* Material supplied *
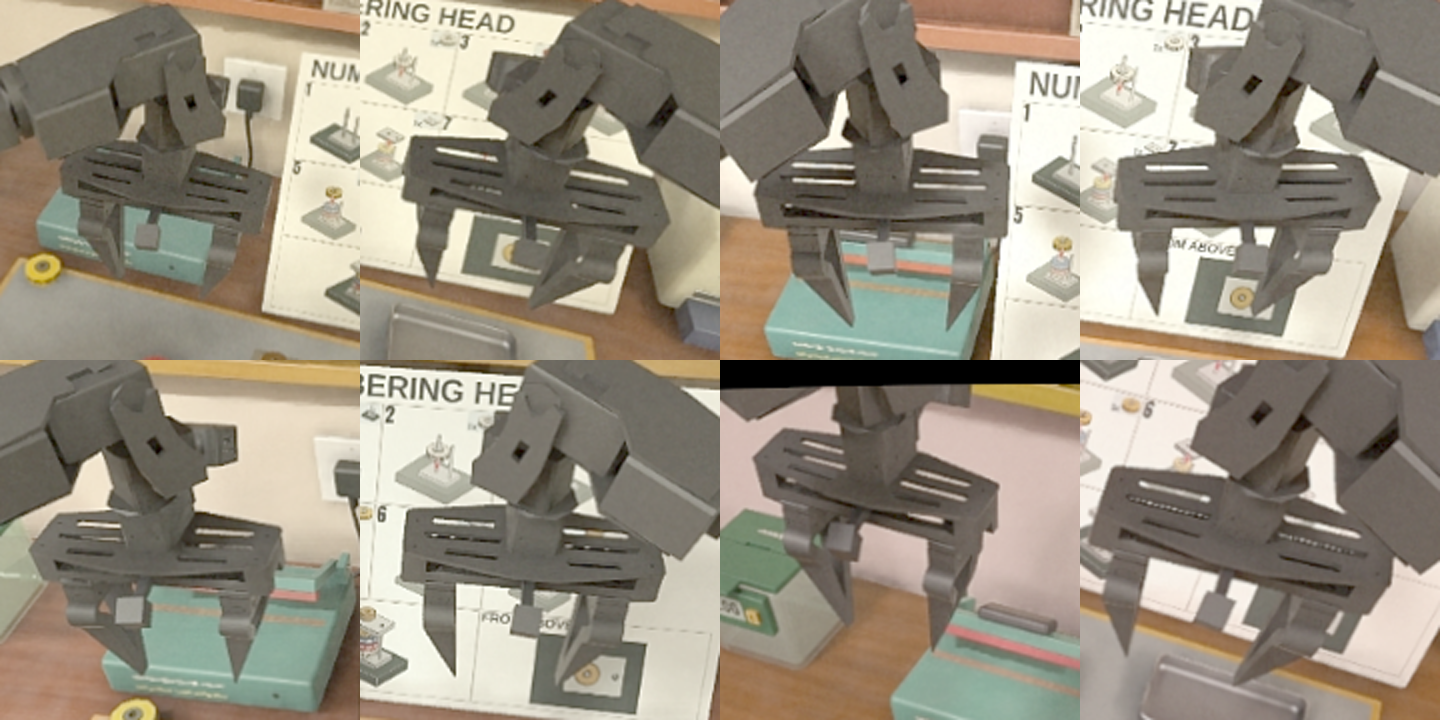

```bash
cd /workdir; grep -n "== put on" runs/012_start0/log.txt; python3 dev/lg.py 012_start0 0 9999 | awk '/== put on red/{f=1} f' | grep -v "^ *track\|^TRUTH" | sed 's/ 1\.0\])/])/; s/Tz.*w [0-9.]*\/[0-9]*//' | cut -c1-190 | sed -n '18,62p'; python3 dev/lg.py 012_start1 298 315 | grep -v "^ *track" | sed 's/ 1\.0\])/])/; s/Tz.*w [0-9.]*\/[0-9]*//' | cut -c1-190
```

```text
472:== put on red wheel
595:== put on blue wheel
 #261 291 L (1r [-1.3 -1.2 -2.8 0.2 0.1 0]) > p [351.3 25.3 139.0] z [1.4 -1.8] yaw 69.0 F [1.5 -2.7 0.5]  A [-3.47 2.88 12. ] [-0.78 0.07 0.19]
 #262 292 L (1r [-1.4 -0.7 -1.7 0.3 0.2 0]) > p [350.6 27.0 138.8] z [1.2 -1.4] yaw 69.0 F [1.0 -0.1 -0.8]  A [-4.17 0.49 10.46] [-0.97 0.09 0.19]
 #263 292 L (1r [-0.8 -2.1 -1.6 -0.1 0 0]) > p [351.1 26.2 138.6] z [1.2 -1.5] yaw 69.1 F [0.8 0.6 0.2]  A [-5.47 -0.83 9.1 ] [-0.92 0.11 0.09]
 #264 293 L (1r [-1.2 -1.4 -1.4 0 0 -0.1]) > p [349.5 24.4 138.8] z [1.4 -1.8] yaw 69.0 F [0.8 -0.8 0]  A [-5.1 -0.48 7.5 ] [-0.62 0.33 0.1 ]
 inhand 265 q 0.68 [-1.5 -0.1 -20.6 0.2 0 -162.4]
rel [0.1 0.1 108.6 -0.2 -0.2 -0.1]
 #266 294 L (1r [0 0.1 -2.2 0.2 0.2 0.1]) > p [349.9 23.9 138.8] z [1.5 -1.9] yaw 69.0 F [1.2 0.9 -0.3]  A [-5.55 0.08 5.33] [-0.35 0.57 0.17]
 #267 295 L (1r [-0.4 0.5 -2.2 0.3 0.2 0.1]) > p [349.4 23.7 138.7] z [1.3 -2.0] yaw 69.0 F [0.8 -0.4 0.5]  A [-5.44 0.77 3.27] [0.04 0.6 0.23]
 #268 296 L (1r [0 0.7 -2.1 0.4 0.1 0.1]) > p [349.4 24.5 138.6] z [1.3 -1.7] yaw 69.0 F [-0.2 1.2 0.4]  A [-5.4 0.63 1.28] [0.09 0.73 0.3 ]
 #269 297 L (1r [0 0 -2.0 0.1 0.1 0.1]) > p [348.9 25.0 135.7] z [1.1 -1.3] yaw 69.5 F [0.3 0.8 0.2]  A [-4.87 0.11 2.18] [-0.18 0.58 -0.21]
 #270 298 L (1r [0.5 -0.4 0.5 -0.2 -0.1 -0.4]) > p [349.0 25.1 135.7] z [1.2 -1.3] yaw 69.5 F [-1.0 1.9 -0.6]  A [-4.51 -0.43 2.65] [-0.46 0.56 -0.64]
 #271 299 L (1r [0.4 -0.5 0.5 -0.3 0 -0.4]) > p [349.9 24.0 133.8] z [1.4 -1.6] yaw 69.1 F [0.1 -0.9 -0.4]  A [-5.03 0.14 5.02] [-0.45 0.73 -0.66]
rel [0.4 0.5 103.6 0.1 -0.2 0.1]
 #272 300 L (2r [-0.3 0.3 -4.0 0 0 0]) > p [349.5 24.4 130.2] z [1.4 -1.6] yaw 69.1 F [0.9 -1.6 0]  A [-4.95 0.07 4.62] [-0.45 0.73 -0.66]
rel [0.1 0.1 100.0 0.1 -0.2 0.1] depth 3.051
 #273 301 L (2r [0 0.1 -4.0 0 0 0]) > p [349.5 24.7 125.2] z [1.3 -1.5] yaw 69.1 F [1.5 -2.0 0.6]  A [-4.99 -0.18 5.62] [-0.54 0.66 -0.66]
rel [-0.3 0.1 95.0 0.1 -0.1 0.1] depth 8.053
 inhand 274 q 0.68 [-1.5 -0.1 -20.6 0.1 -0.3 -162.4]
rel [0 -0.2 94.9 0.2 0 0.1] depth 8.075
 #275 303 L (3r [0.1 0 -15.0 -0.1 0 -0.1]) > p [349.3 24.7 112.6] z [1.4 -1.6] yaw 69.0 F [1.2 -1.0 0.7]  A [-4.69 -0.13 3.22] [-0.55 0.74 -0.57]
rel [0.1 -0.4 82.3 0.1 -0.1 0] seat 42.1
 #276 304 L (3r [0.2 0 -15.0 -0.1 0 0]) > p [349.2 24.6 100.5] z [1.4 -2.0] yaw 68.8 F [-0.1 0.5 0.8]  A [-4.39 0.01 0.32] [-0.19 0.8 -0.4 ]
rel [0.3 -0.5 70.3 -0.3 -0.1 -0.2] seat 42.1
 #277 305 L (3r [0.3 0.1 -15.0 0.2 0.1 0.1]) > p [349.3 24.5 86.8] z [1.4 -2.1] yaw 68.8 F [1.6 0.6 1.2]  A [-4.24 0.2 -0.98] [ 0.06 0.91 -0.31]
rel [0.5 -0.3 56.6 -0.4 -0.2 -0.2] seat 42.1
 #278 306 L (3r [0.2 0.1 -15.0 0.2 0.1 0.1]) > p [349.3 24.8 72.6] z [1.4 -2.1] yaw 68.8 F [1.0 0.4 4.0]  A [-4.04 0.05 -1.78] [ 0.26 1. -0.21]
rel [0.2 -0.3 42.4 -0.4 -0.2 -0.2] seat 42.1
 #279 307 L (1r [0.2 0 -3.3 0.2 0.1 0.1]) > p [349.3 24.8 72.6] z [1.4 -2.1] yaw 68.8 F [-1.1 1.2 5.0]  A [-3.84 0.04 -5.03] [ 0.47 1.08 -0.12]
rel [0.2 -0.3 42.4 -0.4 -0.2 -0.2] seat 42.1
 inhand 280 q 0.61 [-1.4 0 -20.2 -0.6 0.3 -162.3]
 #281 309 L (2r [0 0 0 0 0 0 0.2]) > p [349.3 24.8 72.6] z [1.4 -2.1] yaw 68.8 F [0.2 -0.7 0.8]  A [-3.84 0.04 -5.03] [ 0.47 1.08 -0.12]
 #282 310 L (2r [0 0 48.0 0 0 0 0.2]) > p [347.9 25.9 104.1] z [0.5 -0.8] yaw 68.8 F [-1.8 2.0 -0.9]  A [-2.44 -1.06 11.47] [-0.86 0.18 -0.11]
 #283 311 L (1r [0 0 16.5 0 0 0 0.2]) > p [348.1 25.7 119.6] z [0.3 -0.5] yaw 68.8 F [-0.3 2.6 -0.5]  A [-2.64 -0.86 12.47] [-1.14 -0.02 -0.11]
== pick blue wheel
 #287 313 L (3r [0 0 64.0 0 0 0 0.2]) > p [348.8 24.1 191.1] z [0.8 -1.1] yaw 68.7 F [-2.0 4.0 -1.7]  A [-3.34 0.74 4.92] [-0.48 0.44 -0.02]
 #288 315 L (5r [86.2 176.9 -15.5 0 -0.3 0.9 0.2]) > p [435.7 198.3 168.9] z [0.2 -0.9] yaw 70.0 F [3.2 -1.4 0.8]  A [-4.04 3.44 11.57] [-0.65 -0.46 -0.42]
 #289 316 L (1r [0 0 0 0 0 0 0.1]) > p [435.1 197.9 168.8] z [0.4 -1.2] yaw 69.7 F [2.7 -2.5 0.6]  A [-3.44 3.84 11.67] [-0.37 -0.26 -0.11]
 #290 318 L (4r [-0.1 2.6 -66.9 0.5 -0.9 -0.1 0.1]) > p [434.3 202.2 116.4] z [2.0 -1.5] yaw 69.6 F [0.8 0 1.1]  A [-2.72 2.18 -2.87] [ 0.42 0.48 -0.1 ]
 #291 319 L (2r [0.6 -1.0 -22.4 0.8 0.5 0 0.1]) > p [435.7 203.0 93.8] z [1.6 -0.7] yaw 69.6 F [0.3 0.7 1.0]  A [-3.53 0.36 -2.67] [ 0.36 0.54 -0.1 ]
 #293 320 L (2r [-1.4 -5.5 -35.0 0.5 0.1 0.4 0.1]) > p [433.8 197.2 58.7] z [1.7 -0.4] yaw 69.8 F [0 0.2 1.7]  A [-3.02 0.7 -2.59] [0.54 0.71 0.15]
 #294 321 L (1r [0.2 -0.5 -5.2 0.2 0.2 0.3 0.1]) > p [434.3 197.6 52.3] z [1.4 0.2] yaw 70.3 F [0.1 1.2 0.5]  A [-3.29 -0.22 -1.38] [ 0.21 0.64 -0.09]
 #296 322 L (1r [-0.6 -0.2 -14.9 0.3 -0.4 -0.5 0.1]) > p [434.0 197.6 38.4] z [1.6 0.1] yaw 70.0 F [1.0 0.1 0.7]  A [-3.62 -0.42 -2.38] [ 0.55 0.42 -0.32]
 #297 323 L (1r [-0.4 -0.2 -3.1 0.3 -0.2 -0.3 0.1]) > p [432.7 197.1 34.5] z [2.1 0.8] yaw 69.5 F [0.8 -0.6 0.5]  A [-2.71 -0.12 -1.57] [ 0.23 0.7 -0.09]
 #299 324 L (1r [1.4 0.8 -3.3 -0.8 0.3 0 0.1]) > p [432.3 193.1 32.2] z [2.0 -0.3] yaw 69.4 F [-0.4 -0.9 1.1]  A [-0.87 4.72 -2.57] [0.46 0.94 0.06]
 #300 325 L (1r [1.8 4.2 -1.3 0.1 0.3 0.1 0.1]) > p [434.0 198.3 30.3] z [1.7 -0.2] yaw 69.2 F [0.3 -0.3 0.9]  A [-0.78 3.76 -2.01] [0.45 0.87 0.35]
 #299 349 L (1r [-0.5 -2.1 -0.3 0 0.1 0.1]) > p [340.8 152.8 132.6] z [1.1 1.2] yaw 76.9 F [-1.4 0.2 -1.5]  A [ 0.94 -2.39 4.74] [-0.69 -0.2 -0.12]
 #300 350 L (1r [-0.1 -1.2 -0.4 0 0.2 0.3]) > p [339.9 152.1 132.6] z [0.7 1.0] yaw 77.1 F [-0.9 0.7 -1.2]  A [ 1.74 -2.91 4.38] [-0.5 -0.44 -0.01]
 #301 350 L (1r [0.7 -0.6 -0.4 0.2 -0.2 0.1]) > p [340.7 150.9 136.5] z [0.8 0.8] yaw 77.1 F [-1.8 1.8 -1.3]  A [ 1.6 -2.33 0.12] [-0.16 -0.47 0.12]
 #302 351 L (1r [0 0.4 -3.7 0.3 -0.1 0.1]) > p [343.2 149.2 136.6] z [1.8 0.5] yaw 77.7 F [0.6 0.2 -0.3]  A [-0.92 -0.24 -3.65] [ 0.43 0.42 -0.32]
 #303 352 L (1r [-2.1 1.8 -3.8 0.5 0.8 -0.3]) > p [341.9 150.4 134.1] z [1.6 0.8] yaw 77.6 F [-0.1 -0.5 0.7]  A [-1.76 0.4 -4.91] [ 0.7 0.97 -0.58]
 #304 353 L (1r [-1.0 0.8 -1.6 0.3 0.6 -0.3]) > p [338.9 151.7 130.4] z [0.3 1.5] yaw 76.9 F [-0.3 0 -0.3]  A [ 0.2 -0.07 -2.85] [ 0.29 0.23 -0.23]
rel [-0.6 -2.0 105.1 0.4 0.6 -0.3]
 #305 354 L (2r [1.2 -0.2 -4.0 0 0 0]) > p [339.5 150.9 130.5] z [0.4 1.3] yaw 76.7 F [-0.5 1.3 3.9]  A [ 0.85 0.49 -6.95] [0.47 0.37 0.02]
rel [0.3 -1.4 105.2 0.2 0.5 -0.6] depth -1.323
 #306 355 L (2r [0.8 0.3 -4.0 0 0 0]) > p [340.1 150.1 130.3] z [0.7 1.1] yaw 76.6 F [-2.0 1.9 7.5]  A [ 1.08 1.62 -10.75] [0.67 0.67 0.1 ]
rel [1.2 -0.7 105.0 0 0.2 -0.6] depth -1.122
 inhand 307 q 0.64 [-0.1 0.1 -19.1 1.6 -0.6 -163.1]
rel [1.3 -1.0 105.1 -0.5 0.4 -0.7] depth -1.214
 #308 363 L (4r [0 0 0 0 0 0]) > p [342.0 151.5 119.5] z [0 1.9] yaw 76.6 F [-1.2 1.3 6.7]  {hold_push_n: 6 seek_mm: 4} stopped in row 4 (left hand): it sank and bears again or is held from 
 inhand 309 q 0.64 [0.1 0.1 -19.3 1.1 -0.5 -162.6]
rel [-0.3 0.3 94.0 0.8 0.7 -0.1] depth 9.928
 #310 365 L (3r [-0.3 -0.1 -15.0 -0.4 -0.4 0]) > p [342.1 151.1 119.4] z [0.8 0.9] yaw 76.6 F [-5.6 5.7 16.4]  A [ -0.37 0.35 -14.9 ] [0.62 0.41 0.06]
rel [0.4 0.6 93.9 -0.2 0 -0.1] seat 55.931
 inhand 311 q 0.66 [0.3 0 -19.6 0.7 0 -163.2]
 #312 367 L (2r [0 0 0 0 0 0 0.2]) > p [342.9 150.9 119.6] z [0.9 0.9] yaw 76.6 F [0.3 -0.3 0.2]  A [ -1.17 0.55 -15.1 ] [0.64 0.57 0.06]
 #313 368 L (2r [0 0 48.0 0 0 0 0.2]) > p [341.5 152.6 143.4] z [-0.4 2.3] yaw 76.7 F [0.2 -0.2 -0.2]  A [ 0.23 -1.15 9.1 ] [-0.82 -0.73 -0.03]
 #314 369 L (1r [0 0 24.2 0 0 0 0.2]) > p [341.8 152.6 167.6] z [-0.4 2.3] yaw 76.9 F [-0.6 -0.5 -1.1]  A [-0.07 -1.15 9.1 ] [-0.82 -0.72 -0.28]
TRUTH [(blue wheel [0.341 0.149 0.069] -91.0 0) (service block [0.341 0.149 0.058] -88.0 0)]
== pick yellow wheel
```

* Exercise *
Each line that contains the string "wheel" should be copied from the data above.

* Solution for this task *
472:== put on red wheel
595:== put on blue wheel
== pick blue wheel
TRUTH [(blue wheel [0.341 0.149 0.069] -91.0 0) (service block [0.341 0.149 0.058] -88.0 0)]
== pick yellow wheel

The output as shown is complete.